Confronting Sexuality, Violence, and Secrets in a Suburban School
By Jo Scott-Coe
Why would a high school teacher who loves teaching leave school—after half a career in the classroom?
Teacher at Point Blank answers this question at a time when concerns about school performance, safety, and teacher attrition are at an all-time and often anxious high. Meditating on subtle and overt forms of violence in secondary public education from an up-close and “pink collar” point of view, Jo Scott-Coe examines her own workplace as a microcosm of the national compulsory K-12 system, where teachers—now nearly 80% women—find themselves idealized and disparaged, expected to embody the dedication of parents, the coldness of data managers, and the obedience of Stepford spouses.

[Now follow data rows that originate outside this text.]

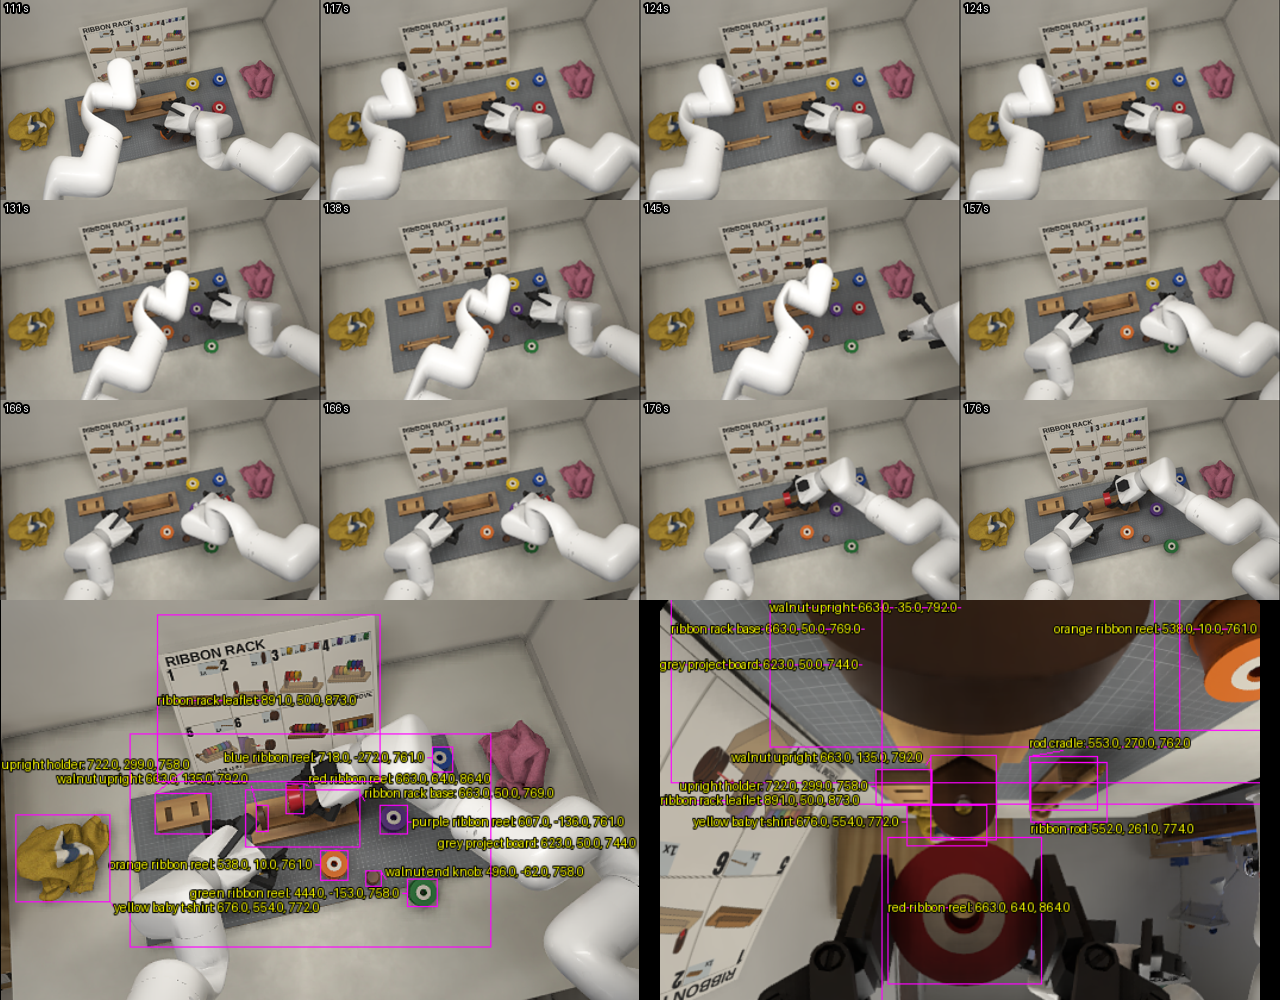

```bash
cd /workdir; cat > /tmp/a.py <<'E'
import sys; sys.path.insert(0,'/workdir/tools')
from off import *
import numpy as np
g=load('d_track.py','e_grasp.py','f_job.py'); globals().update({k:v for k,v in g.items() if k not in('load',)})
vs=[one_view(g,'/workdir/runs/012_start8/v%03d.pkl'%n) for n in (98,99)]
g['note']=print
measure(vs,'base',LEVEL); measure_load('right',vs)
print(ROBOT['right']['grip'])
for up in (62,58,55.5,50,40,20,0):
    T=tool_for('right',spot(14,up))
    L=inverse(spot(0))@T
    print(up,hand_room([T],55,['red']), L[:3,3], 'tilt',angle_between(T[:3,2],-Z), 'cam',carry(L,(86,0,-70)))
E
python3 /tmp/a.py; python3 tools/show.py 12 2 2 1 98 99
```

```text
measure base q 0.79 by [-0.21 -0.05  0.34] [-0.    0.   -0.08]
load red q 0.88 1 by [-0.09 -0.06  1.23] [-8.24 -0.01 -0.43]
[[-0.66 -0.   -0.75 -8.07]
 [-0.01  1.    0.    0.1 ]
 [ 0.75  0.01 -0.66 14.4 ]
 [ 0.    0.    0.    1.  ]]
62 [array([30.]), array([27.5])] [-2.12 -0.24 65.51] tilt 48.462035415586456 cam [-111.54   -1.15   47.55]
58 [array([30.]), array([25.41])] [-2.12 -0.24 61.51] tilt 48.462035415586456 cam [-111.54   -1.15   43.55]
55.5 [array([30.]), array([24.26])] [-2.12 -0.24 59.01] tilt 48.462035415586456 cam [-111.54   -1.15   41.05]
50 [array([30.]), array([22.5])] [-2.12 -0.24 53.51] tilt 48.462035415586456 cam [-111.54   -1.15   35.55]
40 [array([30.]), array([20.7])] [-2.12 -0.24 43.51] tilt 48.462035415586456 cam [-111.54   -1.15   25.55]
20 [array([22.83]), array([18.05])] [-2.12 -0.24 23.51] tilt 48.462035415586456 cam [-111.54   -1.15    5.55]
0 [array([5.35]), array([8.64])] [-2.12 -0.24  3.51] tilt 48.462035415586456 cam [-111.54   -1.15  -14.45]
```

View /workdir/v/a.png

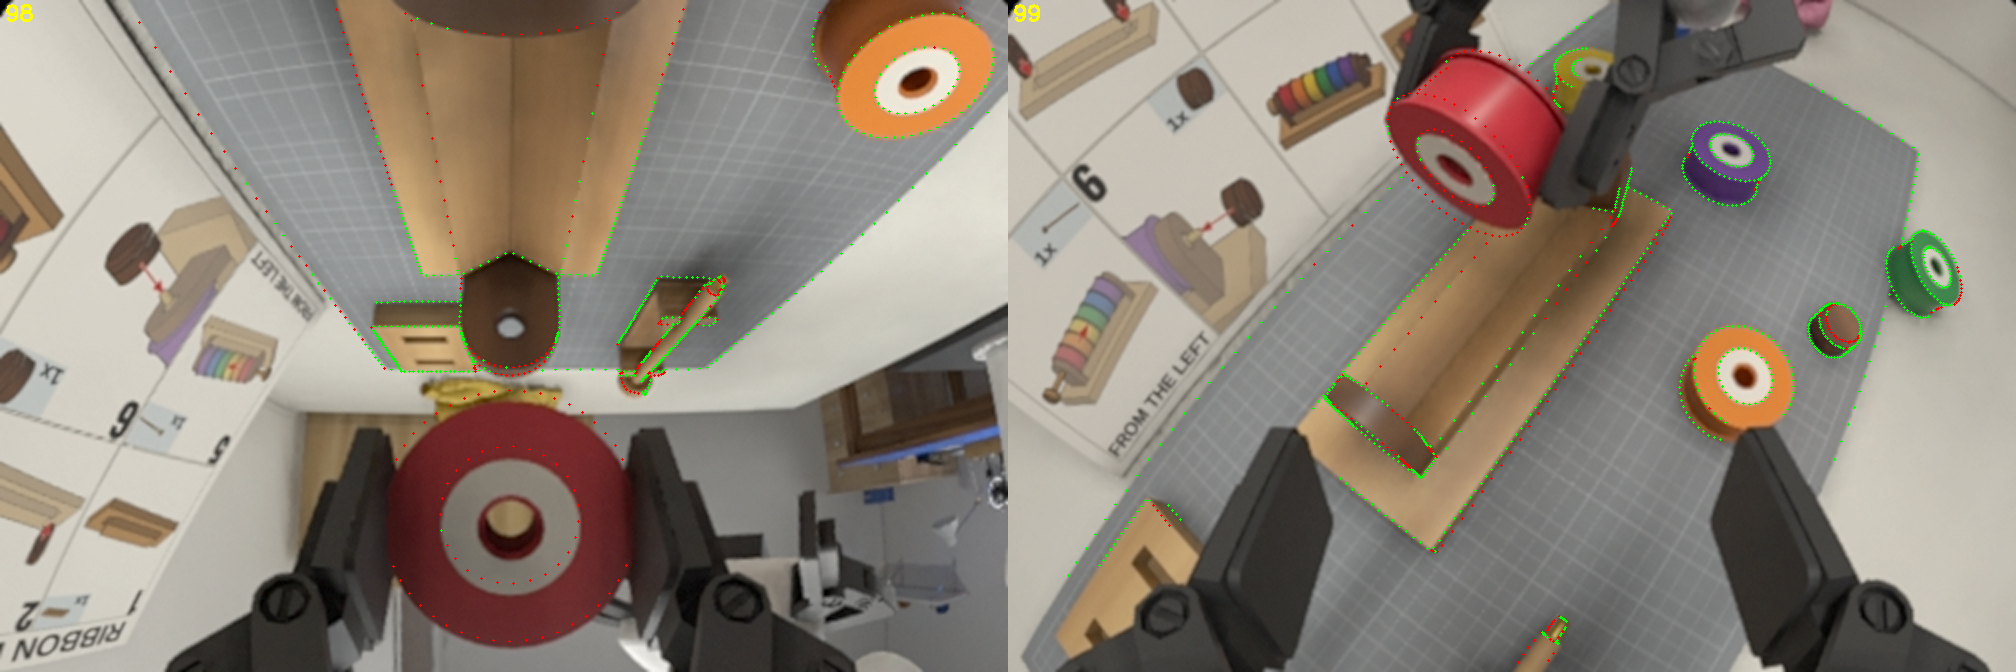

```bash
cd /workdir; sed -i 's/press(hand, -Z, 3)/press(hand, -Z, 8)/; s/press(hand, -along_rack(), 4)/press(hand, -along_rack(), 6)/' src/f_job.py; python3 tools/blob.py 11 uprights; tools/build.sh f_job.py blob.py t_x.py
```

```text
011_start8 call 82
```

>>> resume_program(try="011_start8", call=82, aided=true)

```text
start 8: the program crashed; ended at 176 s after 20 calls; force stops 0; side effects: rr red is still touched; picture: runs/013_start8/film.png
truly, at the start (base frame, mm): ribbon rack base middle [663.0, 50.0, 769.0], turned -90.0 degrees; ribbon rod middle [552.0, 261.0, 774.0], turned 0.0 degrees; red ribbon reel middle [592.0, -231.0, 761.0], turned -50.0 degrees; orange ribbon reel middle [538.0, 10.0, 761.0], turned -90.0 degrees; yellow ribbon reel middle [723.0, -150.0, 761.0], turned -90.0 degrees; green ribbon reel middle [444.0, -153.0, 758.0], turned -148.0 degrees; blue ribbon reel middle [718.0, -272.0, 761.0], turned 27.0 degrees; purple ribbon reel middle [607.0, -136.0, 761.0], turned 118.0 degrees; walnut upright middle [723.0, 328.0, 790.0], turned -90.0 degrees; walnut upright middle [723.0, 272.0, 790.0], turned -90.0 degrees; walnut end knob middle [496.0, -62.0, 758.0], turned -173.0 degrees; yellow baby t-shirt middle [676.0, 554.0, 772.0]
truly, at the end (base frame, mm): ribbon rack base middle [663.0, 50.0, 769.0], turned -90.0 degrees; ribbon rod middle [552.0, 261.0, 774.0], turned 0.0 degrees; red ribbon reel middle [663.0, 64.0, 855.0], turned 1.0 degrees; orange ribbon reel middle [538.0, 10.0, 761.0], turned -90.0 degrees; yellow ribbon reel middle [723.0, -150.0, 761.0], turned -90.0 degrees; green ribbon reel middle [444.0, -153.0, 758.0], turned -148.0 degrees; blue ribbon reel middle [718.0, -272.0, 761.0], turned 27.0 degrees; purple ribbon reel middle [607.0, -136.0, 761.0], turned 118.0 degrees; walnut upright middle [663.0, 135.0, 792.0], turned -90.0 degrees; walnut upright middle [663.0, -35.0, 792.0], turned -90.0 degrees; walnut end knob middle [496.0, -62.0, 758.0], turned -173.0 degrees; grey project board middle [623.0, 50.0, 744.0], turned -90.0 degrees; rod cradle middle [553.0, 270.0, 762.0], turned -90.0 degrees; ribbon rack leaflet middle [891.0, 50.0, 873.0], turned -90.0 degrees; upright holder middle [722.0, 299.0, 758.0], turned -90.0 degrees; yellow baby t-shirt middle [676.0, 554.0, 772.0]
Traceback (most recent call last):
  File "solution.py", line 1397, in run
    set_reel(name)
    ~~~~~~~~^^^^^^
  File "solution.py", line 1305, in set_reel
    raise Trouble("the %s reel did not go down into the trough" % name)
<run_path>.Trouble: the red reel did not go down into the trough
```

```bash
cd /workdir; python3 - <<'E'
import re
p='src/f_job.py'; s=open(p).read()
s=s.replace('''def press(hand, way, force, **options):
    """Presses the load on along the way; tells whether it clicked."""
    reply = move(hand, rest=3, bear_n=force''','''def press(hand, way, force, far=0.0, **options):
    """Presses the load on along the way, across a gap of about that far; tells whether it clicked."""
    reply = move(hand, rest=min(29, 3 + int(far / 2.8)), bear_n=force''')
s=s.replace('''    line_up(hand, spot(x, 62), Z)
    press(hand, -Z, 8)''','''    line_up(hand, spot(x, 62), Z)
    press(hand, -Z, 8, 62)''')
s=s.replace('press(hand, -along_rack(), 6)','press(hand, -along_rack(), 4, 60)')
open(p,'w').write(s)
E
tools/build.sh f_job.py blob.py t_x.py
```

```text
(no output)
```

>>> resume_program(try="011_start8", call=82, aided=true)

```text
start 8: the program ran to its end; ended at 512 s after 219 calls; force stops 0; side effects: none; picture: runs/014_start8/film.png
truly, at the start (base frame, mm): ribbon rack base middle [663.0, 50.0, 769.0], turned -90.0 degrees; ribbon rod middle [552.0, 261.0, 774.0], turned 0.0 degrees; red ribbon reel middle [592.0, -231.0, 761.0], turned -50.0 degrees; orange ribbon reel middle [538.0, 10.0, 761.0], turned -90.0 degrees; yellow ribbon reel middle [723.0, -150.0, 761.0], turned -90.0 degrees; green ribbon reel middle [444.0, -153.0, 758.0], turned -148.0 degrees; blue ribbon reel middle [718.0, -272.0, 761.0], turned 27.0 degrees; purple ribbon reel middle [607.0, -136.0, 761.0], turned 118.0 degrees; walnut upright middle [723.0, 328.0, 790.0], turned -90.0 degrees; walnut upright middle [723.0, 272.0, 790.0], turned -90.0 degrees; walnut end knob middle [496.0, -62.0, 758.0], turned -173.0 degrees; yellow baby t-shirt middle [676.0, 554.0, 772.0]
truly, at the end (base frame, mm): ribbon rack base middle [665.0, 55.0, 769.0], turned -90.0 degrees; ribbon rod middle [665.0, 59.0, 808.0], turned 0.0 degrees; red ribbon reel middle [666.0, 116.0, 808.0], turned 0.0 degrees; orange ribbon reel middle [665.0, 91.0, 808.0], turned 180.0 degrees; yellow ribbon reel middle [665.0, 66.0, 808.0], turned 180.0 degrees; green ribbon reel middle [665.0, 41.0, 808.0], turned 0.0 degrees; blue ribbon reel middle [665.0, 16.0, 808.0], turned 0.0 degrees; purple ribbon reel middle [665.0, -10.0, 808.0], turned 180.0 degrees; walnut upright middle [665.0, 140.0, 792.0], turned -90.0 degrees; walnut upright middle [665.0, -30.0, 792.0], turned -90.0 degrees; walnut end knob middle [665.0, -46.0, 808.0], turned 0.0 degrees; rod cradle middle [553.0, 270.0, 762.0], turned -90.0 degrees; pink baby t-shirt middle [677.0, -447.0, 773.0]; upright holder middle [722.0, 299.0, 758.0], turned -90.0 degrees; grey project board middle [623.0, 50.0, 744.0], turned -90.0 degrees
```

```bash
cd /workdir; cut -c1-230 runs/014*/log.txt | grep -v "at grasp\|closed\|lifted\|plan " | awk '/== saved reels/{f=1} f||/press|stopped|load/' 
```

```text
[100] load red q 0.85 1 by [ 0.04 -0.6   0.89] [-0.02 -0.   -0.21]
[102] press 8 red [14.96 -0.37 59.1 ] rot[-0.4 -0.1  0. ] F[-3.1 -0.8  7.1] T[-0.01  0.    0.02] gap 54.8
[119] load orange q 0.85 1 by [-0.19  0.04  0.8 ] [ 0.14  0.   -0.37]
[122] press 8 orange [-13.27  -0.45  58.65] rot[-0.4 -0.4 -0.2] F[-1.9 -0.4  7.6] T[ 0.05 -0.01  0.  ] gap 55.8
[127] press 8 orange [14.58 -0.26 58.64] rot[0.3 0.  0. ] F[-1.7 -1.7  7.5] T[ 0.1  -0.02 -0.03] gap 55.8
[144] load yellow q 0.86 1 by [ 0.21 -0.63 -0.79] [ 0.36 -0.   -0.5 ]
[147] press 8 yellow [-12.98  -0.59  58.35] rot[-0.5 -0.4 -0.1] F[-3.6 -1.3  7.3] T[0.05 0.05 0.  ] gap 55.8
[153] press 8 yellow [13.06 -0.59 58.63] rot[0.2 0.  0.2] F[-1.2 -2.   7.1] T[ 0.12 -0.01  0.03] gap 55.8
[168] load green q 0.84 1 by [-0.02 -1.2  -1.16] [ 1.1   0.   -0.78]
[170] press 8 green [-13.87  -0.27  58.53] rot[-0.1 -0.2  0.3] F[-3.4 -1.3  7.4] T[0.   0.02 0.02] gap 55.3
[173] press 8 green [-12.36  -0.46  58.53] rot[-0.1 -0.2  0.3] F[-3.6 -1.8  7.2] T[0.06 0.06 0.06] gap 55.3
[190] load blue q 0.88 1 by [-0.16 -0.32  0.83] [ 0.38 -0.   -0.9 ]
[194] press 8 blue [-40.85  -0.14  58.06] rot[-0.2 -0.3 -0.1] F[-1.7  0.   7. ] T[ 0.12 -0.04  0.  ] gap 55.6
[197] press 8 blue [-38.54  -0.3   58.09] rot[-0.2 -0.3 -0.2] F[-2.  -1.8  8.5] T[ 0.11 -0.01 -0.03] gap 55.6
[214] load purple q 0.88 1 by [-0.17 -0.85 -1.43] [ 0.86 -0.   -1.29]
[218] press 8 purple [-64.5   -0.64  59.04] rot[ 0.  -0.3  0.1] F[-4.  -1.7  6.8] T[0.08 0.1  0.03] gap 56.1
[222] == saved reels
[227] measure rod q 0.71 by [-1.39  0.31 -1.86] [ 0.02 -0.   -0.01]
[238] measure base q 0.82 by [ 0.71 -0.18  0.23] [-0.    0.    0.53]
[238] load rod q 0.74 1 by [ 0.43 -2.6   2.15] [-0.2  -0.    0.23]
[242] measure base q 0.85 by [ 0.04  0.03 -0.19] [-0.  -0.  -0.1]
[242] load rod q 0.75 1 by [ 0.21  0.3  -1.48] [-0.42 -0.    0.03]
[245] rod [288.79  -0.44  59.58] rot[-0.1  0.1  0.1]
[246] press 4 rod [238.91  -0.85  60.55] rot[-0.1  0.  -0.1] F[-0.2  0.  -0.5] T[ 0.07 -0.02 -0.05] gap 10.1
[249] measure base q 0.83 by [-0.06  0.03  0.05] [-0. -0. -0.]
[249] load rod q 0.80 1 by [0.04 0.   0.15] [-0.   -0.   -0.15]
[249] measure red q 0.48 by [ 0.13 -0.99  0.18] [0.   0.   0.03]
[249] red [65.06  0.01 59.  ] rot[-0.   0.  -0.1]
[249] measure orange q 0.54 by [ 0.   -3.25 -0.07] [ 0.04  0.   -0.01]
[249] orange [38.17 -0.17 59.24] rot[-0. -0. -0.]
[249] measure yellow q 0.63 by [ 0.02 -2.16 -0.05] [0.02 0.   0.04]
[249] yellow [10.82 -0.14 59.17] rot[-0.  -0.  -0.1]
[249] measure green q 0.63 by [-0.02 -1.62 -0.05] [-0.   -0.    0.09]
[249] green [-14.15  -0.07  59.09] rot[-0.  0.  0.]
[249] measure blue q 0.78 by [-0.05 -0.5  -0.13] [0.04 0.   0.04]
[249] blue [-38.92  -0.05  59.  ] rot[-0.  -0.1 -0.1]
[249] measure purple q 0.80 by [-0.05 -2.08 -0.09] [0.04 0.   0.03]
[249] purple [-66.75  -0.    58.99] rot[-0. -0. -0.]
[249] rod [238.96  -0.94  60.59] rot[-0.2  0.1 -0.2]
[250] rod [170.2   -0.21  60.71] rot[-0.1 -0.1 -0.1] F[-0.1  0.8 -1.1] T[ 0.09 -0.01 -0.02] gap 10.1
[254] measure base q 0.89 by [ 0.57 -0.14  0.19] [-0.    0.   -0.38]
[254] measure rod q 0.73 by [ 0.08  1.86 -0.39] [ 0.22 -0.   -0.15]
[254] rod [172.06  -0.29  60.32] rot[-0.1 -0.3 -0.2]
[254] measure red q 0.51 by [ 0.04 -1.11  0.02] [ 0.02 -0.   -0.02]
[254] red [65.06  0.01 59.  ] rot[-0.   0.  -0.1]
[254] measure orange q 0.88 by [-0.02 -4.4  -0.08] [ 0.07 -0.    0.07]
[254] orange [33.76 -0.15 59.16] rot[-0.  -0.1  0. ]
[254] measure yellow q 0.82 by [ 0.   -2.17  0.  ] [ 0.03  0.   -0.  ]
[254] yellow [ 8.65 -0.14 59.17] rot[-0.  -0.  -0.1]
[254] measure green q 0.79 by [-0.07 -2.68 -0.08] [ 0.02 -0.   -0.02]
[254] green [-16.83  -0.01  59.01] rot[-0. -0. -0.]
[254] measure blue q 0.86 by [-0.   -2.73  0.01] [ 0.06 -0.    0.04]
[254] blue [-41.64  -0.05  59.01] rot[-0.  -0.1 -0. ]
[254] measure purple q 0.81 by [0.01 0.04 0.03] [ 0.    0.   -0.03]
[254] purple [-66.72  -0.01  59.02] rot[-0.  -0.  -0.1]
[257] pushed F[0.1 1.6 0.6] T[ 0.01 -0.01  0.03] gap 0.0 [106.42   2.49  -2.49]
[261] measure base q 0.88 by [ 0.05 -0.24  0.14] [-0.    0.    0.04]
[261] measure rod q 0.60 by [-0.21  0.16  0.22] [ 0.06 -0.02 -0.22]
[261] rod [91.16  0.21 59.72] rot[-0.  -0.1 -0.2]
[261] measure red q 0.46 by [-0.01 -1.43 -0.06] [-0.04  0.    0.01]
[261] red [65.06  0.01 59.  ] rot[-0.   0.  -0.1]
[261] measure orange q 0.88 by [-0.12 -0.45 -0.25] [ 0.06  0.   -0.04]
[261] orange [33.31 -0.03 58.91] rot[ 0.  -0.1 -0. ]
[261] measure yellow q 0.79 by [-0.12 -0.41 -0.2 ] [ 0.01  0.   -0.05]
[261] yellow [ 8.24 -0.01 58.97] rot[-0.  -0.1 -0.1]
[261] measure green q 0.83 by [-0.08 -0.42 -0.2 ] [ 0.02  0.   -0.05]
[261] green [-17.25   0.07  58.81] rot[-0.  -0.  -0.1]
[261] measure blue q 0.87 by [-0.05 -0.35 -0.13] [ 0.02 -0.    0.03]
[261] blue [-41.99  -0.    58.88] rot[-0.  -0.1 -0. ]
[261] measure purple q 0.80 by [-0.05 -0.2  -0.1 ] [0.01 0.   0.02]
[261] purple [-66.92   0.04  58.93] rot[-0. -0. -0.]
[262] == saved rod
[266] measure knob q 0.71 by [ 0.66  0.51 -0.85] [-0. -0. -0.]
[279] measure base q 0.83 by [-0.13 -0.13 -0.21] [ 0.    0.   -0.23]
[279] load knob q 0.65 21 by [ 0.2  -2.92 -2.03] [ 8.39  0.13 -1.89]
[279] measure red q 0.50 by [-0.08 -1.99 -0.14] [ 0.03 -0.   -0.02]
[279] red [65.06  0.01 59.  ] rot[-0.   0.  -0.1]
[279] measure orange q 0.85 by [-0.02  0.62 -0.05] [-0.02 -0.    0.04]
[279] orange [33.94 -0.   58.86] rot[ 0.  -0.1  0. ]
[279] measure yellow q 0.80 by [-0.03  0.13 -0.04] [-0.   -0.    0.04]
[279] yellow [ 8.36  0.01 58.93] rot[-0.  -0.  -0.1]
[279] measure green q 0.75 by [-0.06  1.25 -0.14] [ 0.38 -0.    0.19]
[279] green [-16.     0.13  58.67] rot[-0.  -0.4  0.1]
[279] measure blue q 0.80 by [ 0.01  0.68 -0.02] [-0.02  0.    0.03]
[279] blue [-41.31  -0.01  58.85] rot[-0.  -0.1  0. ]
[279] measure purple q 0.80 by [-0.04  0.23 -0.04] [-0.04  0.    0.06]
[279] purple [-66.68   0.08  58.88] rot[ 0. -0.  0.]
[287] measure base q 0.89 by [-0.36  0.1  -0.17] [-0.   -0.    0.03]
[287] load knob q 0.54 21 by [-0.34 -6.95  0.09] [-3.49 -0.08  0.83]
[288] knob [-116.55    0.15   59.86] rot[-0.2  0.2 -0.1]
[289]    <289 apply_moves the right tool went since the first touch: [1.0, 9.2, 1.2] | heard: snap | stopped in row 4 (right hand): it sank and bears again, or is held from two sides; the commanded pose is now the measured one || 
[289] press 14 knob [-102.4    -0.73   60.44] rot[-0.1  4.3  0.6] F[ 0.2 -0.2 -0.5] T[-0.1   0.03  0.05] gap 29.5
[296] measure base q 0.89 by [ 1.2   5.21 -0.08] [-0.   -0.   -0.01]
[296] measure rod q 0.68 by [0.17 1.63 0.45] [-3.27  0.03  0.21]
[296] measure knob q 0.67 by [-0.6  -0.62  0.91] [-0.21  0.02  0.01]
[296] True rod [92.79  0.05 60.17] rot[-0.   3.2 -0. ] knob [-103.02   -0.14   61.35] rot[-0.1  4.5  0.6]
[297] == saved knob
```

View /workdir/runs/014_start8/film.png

Haunted and compelled forward by memories of a classmate who commits suicide on campus, a former teacher-colleague who dies all alone, Hollywood fantasies of the “ideal teacher,” and chronic reports of school violence and increasing gender crime, Scott-Coe reveals how her hopes, past and present, struggle for breath at the point blank of denial, confinement, addiction, isolation, hostility, subliminal eroticism—and, at times, a healthy dose of fear.
Jo Scott Coe's very fine memoir of her teaching life is unlike anything I have read before. Her lean prose is unyielding to sentimentality and aspires always toward honesty about our lives as adults and as children. One is, here, in the presence of a writer who convinces us that teaching young lives is a constant and, sometimes, terrible journey of adult self-discovery.
—Richard Rodriguez, author of Brown: The Last Discovery of America
This unique and daring book lifts the cheerful, can-do mask that hides the reality of what it means to be a teacher. In luminous prose, Jo Scott-Coe debunks the sentimentalized mystique, exposing the harsh reality of extreme expectations, isolation, and psychic disconnect that engulfs teachers' lives. Scott-Coe's truth is at once disturbing and emancipating.
—Susan Ohanian, author of Why Is Corporate America Bashing Our Public Schools?
Jo Scott-Coe writes with humor, insight, and a deep love for her subject. In many ways, she has become a voice for her generation and for teachers, too. Remarkable.